Sovyetler döneminde yaptığı kazılarda  daha da zengin ve şaheser denilecek kadar sanat harikalarını içeren mezarları açan A. Leskov şöyle demektedir; ''Bu buluntulardan sonra Güney Rusya'nın (yani Kuzey Kafkasya'nın) insanlık tarihine etkilerini iyi anlayabiliyoruz. Bu yüksek kültür tüm Güney Rusya'yı ve aynı zaman tüm Avrupa-Rusya'sını çok etkilemiştir". (Kaynak; Leskof Alexander Grabschätze der Adygen.
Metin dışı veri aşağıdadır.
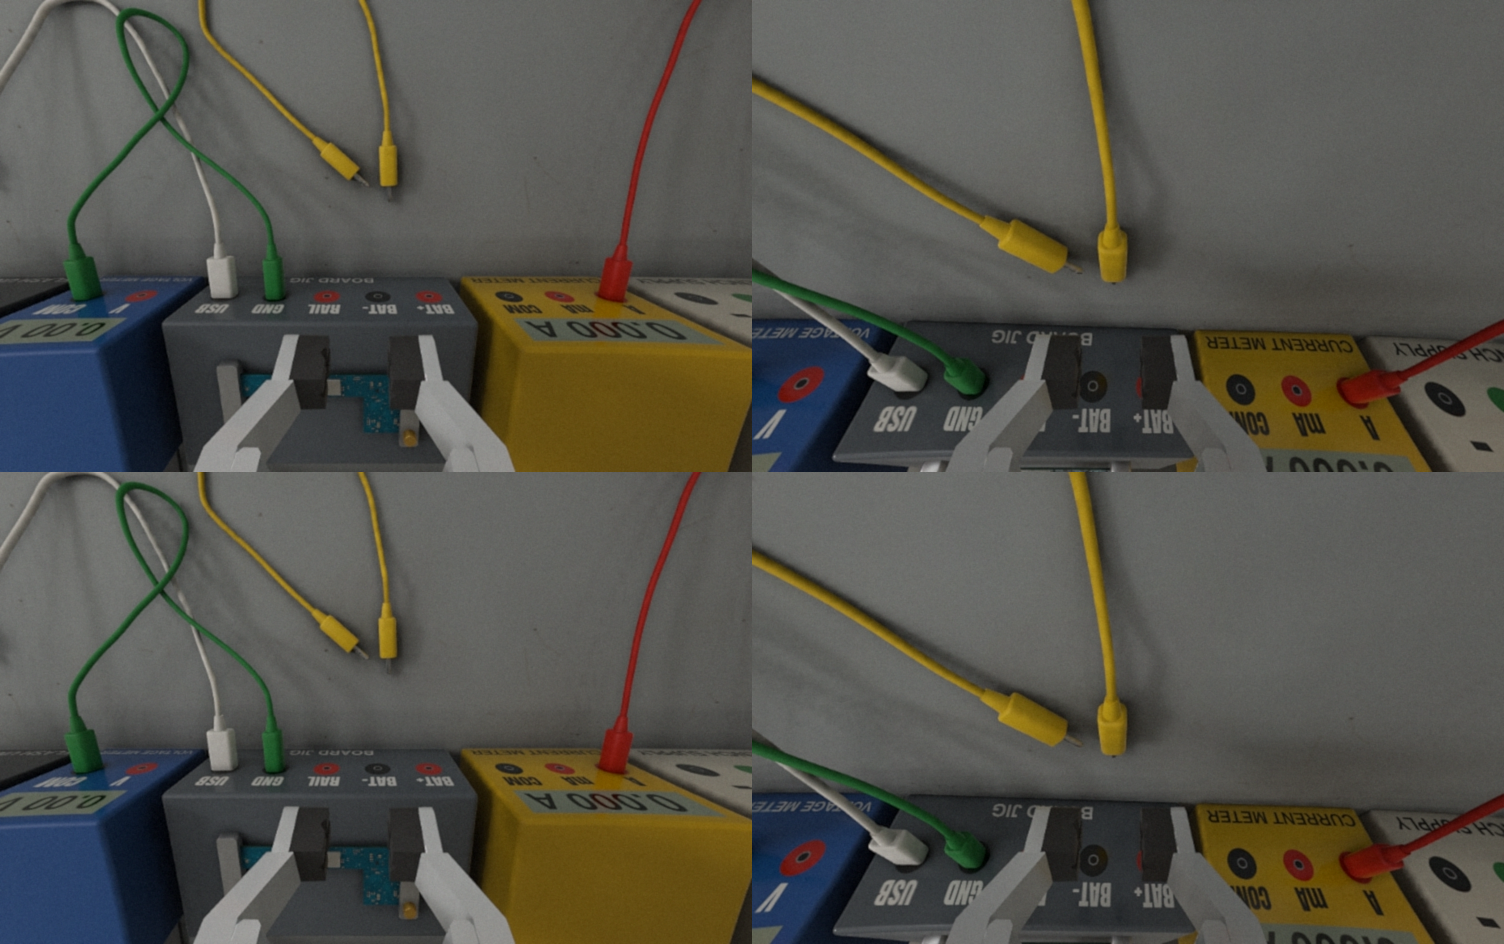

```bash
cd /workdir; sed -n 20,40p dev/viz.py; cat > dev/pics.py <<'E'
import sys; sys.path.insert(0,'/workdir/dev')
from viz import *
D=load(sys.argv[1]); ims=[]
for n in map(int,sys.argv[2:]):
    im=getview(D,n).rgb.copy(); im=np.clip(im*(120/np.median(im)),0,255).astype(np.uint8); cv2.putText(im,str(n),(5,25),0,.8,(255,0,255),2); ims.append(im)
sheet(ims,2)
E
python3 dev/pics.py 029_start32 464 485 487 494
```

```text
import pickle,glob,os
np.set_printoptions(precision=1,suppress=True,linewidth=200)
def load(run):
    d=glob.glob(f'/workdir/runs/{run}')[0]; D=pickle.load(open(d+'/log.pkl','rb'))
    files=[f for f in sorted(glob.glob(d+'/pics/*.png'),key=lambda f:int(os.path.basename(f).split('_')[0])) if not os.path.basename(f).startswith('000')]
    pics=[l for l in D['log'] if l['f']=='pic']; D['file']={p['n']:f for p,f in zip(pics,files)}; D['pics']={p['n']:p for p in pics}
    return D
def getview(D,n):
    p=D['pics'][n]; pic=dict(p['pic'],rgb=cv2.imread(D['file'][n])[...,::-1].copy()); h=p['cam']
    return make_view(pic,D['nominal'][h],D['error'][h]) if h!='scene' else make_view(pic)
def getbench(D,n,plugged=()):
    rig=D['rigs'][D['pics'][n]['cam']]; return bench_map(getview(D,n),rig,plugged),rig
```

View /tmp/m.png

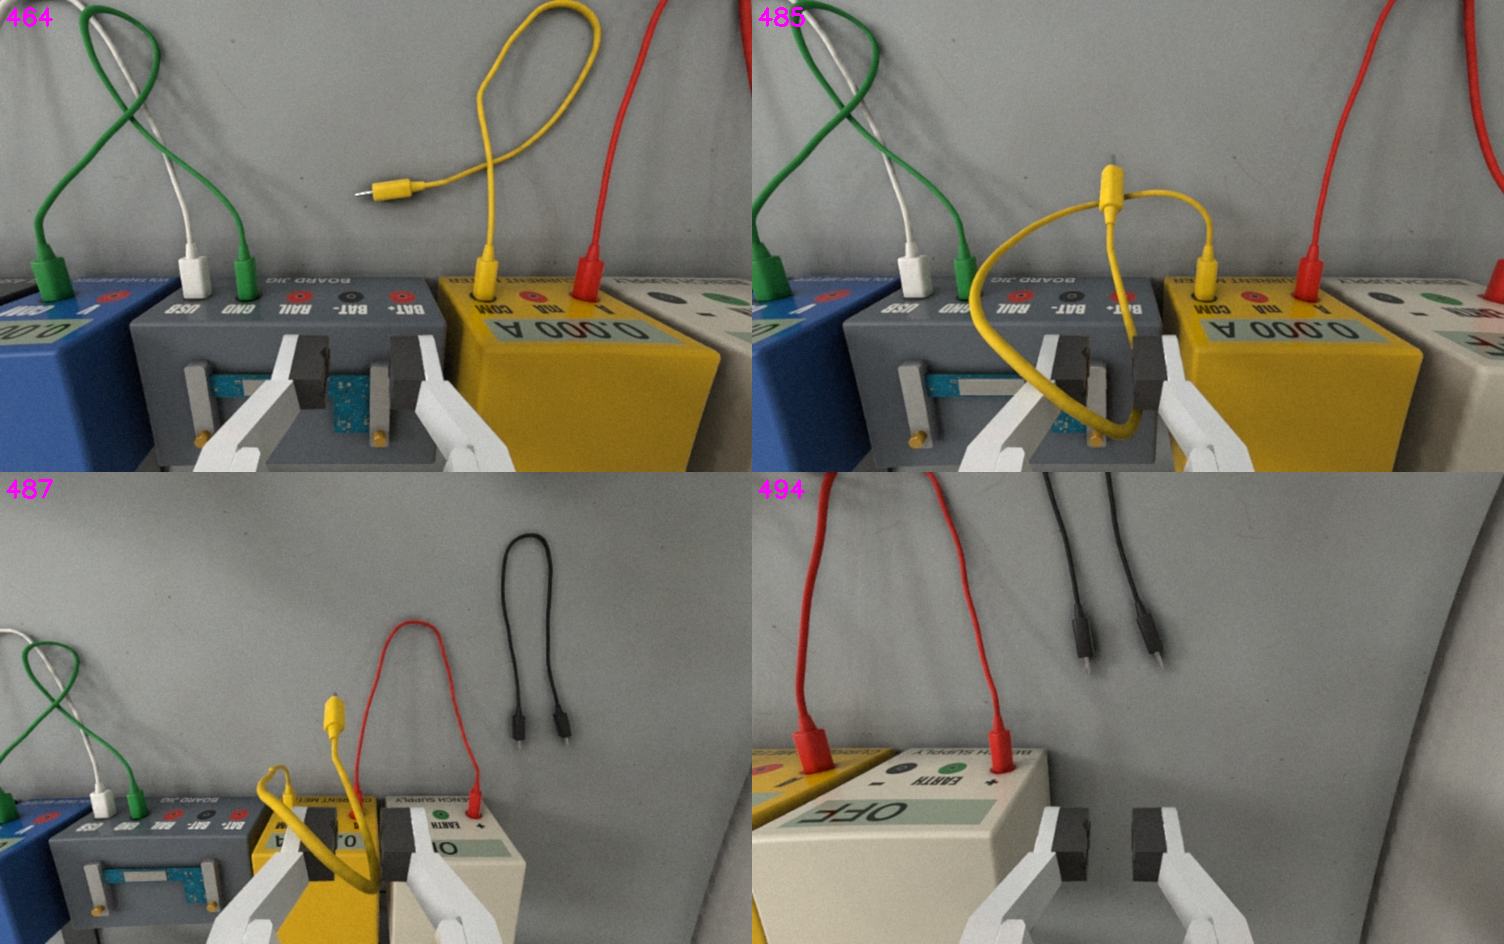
München, 1990, Markowin, W. I./Muntschajew. R. M.  Kunst und Kultur im Nordkaukasus. Leipzig 1988)

 

Maiot, MÖ. 7 yy.'da bazı Maiot kabileleri İskitlerin egemenlikleri altında oldukları ve bu saptama Xnephon'da "Avrupa'da İskitler egemendir ve Maiotlar da egemenlikleri altındadır" diye yazmaktadır. Bizler için Kuzeybatı Kafkasya halkları hakkında çok  değerli bilgiler aktaran Hekataios ve Milet ise bu yörelerde "hiçbir İskit kabilesi" yoktur diye yazmaktadırlar. Heredot'ta MÖ. 5 yy için, "Kuban yöresi ve Azak denizi kıyılarında sadece M. yaşamaktadırlar," diye yazmaktadır. Bıjışkyan Miotis şeklinde kullanırken Miotis-Meotis Denizi adını  bu halktan aldığını yazmaktadır. Ona göre bu halkın kralının adı 'Mej (Mey)'dir ve adını ondan almaktadır.

 

Matlıcho-Малъыхъо, enişte

 

Malka, Terç nehrinim yan kolunun adıdır.

 

Mamchığ-Мамхыгъ, daha önceleri kalabalık bir Adige kabilesidir. Sayıları azalarak günümüzde sadece büyük aile  adı olarak kullanılmaktadır.

 

Mamışç-Мамыщ, Nart Efsanelerinde kürek kemiğinden geleceği söyleyebilen falcının adıdır.

 

Mamırse-Мамырсэ, mısır fırında kavrulur. Daha sonra ince un halinde öğütülür. Bu mısır unu kaynayan suya tuz ilavesiyle kaynatılır ve çok kalın bir hale gelinceye kadar belağ bkz. ile yoğrulur ve sıcak olarak ekmek yerine yenilir. Abhazlar tuzsuz pişirirler ve adına Abısta, Gürcüler ise Mamalık derler.

 

Manca (Manka), rus generali Vlassov'a Adigelerin taktıkları addır.

 

Mantsur-Манцур, Th. Lapinski'nin kullandığı bir isim. Bu yazara göre diğer Adige kabileleri arasında eriyerek yok olan bir Adige kabilesi.

 

Maria, Temirnukova, bkz. Goşenay

 

Marlinski, asıl adı Besucheff (Bezucheff) olan bu yazar, Allgemeine Leipziger Zeitung 1837, 129 no da yazdıklarına göre Çerkes kökenlidir. Uzun zaman Lezgilere esir düşerek tutsak kalmıştır.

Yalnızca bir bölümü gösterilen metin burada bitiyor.